Another similarity to the vertebrate ear is found in the impedance matching. In our ears, the eardrum gathers the pressure waves of sound over a large surface, and through the lever action of the ossicles, transmits it through a smaller surface (the stapes) to the oval window of the fluid-filled cochlea. This amplifies the signal for the hair cells lining the Organ of Corti. The bushcricket has impedance matching, too:
Intriguingly, the double-hinged motion (Fig. 2) shows a striking resemblance with the coupling of sound into vertebrate inner ears, where a lever system (middle ear ossicles) converts the larger motion of a larger surface (eardrum) to smaller motions of a smaller area (stapes). In vertebrate ears, this configuration provides an impedance match between airborne sound and the vibrations in the fluid-filled inner ear. The hinged motion of the bushcricket tympana and adjacent septum may well serve the same purpose.

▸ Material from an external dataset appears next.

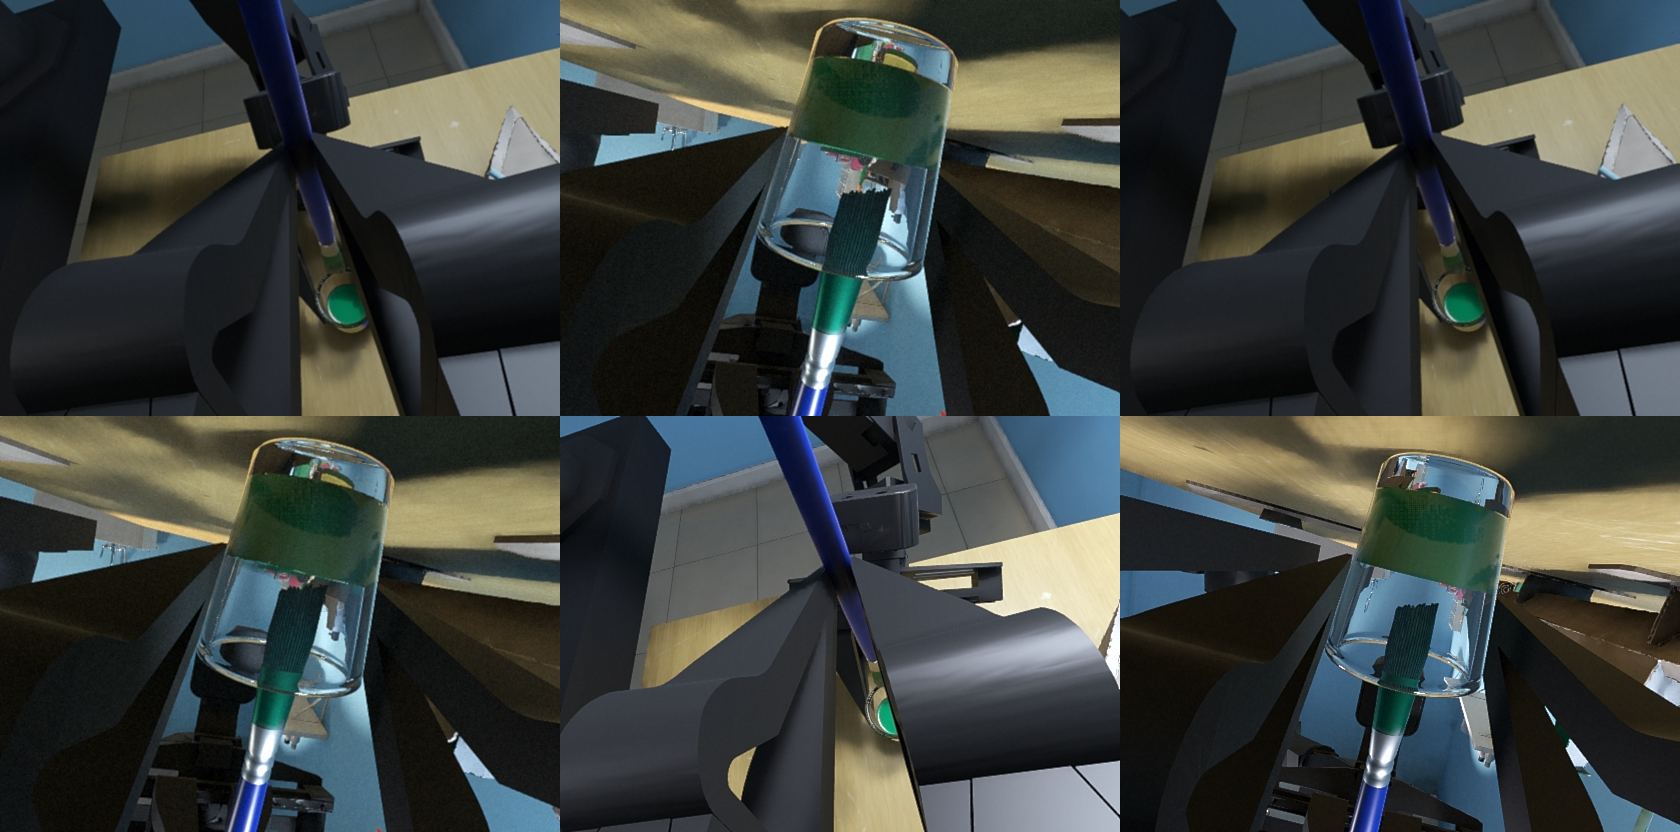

The authors admit that more work needs to be done to understand fully the complexity of the insect hearing organ, but they seem delighted with what they found:
This study has employed the opportunities for studying nonvertebrate hearing organs offered by OCT vibrometry. It revealed complexities in the micromechanics of the bushcricket CA that had not been found with previous methods. On the one hand, these findings bring new challenges in understanding insect hearing. On the other, they offer new views and suggest new solutions to known fundamental problems, including the delivery path of acoustic energy to the sensory tissue, the biophysics of auditory frequency selectivity, and the exact mechanisms that drive transduction.
These findings challenge Darwinism because species that are clearly unrelated by common ancestry employ common engineering principles. While the organs differ in size and construction, they are analogous in their physical operations: signal transduction, impedance matching, and frequency tuning. Even parts can be compared, like the vertebrate eardrum and the bushcricket tympanum, or the vertebrate hair cells and the insect sensory dendrites. Each implementation is ideally suited for the particular lifestyle of insects and vertebrates.
No Free Lunch
On ID the Future, Robert Marks and Eric Cassel (author of the new book Animal Algorithms) share a humorous story of trying to solve a Rubik’s cube blindfolded. By contrast, a teenager with eyes wide open and knowledge of the target configuration can solve the cube in seconds. Marks and Cassell discuss how the “no free lunch” theorems show that blind search will never solve complex problems like creating algorithms. An algorithm implies understanding a problem and designing a path to solve it. How much more knowledge and foresight does it take to design an entire system, a miniature acoustic organ that can receive, process, and transduce faint pressure waves into the sensation of sound?